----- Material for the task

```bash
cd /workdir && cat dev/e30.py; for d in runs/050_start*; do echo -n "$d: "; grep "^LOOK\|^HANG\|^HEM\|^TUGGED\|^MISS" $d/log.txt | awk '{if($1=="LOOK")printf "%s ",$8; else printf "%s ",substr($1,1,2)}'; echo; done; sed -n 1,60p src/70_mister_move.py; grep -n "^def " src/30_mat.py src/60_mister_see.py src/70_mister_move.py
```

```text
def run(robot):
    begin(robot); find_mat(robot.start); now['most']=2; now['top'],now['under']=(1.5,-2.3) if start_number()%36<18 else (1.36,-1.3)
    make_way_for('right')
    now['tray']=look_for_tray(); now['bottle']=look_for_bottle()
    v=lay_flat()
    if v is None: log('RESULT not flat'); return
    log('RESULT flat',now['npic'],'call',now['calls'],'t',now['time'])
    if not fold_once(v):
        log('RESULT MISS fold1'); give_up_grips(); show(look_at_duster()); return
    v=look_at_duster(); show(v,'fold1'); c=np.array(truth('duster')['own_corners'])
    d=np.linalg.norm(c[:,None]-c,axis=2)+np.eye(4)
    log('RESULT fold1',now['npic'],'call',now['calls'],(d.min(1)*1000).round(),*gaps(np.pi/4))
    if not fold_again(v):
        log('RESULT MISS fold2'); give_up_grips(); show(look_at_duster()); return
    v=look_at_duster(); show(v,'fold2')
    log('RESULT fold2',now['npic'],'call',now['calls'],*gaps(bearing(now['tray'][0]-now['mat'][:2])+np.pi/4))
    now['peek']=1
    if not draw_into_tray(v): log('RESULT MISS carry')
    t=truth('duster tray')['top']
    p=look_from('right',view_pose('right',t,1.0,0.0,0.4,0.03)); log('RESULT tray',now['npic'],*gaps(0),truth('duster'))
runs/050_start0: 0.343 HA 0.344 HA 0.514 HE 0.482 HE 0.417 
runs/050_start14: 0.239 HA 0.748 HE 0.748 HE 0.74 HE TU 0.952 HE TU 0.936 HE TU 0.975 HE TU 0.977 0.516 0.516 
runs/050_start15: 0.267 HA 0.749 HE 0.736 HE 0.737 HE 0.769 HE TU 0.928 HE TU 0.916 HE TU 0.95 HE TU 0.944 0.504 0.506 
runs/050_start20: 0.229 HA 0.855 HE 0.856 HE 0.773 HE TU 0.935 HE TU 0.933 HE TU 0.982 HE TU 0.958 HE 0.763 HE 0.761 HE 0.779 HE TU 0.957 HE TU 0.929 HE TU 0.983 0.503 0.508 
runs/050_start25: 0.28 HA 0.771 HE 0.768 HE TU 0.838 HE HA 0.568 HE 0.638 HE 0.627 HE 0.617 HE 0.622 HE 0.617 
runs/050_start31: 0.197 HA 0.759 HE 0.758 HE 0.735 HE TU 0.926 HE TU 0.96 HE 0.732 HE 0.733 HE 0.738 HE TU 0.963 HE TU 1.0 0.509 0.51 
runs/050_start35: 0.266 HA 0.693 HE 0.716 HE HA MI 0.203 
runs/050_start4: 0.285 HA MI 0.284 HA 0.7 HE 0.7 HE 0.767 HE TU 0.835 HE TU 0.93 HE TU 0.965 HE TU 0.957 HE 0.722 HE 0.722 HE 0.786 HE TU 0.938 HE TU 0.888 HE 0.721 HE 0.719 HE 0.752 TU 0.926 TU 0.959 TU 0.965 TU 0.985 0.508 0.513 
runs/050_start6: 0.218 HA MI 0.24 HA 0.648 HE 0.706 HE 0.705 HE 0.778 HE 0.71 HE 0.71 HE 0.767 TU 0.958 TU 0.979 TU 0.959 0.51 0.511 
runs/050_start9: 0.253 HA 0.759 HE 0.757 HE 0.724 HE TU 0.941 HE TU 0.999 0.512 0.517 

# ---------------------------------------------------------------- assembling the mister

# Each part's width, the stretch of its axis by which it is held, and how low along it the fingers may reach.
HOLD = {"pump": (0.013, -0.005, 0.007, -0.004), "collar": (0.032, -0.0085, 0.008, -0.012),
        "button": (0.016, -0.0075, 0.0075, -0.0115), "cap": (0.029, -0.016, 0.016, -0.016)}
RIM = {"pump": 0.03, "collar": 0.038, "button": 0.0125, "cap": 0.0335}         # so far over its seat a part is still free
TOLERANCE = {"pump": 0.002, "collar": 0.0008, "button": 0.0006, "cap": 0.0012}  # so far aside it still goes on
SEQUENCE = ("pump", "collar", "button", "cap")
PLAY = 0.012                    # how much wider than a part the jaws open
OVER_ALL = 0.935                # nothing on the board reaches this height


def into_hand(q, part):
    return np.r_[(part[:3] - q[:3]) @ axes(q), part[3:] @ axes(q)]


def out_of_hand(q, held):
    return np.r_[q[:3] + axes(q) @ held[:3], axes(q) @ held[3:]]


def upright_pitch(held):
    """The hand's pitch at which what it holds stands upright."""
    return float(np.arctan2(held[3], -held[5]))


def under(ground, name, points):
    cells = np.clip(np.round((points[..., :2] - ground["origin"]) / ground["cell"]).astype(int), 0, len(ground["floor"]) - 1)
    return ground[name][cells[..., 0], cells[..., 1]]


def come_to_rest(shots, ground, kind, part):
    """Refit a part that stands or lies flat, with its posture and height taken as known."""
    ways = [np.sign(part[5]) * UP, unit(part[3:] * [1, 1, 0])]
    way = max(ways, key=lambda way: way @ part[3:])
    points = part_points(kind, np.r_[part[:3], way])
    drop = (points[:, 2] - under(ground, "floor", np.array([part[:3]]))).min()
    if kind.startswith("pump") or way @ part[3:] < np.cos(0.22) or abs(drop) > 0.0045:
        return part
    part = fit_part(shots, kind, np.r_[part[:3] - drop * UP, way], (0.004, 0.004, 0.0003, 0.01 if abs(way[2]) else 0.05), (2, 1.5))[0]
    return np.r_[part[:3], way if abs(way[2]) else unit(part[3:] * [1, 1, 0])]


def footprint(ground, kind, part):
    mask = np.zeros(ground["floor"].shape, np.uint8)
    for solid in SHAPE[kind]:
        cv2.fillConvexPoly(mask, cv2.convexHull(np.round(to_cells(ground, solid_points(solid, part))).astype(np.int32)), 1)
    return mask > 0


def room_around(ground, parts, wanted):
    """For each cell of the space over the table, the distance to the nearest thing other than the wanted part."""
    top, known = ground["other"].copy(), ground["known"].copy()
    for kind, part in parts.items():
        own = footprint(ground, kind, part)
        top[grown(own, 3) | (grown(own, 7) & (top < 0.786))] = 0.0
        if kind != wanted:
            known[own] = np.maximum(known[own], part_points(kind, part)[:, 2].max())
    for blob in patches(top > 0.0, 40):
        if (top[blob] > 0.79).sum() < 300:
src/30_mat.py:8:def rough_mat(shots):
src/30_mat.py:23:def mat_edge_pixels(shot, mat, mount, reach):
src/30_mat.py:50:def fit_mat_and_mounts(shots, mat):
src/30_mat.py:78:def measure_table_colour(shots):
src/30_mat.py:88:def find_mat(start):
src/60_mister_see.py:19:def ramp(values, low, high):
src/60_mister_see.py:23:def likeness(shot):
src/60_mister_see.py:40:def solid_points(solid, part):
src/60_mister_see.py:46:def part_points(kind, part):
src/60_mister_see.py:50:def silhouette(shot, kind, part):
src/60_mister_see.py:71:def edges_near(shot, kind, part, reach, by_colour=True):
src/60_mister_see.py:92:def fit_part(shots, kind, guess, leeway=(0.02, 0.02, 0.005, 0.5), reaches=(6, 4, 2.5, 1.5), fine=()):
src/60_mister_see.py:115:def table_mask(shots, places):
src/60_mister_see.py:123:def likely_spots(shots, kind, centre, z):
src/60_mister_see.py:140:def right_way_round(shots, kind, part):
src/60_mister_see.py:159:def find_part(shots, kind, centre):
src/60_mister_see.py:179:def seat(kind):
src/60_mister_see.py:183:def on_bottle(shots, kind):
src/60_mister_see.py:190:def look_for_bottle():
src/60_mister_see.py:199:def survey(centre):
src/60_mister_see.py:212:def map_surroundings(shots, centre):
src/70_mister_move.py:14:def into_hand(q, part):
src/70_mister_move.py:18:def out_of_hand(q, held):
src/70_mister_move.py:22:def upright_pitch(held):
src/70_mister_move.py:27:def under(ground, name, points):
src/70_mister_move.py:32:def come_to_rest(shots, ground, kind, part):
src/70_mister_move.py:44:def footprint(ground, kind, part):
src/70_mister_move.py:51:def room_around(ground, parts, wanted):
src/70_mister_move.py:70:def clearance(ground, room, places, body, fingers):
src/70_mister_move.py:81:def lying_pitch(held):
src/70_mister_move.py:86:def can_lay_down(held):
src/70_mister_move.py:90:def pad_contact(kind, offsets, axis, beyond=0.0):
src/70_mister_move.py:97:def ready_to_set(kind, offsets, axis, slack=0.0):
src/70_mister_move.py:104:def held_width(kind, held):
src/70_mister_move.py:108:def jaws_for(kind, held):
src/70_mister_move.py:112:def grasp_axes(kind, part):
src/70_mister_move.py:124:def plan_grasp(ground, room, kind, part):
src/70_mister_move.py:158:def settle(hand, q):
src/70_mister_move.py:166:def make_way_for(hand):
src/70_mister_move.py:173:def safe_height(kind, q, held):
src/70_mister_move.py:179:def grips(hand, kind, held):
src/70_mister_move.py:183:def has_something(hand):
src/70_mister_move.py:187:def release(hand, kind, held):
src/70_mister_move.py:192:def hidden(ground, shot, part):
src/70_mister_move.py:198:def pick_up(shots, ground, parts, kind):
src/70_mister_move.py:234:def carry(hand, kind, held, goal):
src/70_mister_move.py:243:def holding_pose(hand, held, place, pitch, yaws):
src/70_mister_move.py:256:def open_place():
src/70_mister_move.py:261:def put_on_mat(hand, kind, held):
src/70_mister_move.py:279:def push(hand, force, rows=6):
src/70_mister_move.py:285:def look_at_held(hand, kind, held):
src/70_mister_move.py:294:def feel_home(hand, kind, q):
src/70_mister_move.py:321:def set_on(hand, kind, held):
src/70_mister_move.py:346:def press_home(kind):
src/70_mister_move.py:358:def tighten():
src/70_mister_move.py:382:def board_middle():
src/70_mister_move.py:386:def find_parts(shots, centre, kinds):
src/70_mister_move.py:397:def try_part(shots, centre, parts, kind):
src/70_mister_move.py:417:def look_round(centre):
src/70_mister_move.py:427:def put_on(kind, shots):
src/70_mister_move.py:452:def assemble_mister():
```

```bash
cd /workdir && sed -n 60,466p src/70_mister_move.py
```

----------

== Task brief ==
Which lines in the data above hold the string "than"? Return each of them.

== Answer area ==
PLAY = 0.012                    # how much wider than a part the jaws open
    """For each cell of the space over the table, the distance to the nearest thing other than the wanted part."""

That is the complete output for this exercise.